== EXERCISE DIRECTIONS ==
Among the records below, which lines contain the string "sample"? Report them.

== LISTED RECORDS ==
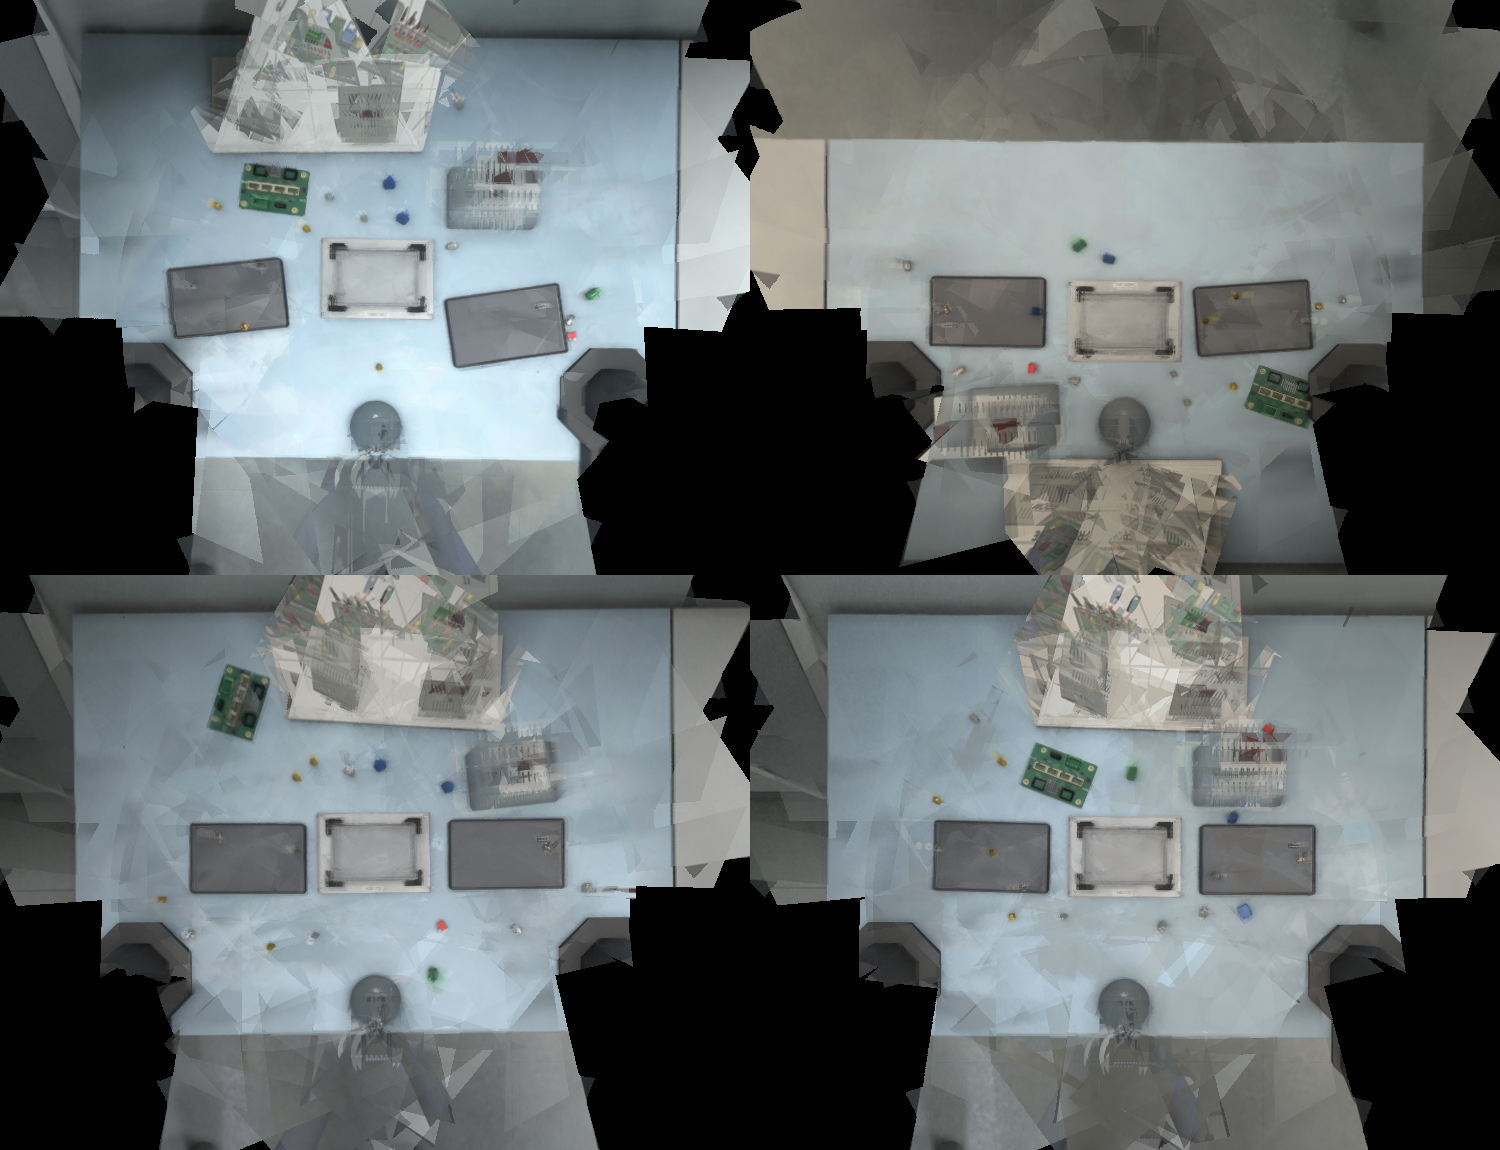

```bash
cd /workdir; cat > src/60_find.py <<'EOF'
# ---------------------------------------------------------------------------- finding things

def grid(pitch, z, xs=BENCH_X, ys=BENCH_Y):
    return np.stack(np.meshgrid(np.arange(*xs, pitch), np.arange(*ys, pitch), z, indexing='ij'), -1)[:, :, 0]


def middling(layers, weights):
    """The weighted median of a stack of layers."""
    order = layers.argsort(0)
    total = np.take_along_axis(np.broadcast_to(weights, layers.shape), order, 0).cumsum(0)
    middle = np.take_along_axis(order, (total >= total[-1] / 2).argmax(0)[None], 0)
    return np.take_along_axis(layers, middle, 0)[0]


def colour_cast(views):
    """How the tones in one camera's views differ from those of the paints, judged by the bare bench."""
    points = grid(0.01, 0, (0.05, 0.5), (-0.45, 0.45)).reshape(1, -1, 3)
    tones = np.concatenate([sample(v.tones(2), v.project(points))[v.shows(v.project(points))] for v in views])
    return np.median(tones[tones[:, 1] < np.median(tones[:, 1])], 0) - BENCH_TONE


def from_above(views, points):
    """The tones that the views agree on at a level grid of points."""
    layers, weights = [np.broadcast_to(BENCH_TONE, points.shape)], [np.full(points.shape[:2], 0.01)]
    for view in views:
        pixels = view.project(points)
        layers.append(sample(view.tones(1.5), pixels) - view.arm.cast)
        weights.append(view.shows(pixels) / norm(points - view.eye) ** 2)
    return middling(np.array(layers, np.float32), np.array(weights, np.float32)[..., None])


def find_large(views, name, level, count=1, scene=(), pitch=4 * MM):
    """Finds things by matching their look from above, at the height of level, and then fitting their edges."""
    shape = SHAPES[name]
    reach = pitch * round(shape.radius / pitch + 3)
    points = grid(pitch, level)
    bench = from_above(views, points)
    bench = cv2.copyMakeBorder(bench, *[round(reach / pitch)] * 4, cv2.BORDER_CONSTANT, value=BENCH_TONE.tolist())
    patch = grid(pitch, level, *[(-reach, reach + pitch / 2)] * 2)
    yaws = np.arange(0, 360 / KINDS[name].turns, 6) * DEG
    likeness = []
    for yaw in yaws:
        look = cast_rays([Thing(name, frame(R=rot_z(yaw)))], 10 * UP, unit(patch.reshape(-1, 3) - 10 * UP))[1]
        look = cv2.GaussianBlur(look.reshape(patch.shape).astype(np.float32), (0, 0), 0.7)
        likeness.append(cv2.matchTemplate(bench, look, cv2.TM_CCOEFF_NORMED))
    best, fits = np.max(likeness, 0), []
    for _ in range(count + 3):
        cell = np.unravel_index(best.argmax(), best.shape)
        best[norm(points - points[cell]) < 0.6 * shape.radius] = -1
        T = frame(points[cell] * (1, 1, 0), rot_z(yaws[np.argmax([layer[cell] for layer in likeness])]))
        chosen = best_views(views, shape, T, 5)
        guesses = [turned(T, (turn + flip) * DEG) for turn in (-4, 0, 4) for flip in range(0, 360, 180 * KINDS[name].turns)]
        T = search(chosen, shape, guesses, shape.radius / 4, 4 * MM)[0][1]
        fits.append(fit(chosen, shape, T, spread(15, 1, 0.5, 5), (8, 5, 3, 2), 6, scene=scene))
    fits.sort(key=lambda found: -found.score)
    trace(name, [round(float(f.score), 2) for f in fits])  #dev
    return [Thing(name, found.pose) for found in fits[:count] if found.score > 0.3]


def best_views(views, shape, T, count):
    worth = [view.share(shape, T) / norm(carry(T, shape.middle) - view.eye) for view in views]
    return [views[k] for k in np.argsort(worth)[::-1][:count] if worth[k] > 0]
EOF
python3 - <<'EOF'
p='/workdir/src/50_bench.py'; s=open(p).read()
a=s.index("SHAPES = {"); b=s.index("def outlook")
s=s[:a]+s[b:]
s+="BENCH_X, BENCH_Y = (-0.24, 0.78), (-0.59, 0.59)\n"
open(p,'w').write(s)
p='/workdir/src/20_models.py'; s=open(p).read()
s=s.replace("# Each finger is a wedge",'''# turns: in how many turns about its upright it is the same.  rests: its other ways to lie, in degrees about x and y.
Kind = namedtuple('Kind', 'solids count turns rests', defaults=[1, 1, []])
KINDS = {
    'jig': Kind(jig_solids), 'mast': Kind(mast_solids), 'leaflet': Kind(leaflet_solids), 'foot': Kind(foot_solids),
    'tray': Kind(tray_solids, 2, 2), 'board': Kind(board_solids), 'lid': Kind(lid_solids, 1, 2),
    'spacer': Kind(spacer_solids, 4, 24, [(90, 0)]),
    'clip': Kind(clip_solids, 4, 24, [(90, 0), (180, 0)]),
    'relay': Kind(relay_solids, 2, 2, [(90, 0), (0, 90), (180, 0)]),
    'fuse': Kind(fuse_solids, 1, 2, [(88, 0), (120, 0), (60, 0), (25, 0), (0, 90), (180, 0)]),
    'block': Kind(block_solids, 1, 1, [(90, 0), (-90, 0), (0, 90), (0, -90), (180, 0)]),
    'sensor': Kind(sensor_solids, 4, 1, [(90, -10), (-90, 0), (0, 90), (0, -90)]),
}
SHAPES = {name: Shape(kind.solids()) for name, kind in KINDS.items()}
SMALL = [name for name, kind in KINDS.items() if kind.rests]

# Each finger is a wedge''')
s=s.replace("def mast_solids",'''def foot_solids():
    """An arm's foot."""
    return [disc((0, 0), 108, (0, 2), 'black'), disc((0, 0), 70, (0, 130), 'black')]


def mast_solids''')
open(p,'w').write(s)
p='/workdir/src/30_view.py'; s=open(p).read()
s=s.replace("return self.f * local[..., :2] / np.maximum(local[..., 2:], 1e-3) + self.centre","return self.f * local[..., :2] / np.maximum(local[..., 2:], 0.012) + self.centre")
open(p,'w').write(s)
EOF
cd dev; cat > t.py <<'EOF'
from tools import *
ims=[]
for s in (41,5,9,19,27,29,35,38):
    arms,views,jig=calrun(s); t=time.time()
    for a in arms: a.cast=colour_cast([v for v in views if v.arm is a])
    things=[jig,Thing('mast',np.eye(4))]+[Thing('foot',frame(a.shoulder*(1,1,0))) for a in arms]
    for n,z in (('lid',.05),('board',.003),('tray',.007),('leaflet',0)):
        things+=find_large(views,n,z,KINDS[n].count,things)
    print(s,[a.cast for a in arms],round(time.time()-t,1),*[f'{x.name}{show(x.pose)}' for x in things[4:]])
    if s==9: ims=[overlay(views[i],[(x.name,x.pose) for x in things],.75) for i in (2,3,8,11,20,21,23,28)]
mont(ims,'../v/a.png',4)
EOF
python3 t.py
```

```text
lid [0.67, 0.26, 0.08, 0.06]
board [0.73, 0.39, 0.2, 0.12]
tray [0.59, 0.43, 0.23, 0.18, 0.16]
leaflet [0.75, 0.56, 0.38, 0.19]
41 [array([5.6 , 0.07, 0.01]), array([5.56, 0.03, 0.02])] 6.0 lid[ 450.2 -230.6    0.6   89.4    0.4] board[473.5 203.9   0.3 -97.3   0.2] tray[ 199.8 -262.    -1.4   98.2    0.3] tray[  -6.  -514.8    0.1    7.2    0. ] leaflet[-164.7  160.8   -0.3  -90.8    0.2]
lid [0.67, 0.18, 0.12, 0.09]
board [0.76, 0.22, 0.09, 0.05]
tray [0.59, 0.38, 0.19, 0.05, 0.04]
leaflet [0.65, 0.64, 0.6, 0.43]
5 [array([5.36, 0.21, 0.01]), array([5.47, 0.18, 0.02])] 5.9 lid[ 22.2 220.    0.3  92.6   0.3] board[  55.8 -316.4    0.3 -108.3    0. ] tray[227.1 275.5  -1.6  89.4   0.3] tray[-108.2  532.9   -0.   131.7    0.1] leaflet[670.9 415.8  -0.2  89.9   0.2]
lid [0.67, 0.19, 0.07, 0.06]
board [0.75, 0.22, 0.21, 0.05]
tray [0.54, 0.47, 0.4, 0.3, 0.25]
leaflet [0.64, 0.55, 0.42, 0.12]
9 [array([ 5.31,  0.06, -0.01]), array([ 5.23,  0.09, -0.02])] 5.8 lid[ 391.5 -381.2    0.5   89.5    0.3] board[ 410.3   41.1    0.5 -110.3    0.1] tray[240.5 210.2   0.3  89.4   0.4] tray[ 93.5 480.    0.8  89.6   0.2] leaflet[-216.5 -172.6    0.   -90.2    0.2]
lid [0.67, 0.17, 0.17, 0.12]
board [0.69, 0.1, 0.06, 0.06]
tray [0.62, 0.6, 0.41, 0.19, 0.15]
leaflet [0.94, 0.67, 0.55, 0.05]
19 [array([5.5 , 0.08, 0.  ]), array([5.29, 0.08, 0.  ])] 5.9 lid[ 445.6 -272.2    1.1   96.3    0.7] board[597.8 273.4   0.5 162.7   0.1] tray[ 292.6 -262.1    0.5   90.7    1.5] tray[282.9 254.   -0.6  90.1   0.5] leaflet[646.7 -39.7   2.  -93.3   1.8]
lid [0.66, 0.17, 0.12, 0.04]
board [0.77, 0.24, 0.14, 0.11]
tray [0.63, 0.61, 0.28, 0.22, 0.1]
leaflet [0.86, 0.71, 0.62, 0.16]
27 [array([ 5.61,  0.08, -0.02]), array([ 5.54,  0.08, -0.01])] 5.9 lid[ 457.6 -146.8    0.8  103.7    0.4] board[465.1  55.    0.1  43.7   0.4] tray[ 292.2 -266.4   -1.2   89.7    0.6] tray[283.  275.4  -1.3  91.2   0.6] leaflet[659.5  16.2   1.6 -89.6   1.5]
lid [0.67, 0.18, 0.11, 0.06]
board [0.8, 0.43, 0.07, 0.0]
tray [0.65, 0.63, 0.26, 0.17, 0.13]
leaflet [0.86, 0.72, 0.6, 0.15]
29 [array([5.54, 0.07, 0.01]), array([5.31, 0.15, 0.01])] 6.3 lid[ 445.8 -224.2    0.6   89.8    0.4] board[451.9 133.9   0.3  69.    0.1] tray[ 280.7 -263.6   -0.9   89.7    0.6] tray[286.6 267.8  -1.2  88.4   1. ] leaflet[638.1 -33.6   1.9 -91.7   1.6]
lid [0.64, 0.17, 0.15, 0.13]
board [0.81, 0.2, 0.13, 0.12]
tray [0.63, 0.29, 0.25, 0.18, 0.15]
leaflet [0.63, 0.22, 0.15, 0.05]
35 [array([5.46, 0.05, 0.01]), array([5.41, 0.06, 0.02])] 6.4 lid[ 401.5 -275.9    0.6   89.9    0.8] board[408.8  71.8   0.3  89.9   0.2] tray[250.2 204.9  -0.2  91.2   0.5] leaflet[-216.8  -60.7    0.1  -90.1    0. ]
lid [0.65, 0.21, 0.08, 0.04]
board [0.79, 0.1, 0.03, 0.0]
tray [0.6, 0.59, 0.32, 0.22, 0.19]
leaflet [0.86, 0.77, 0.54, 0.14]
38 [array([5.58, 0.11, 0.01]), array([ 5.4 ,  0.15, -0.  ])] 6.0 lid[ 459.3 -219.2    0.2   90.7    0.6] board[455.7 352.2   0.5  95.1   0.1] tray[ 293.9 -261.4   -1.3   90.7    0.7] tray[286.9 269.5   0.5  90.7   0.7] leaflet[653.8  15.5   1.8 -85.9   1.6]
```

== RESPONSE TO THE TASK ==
    tones = np.concatenate([sample(v.tones(2), v.project(points))[v.shows(v.project(points))] for v in views])
        layers.append(sample(view.tones(1.5), pixels) - view.arm.cast)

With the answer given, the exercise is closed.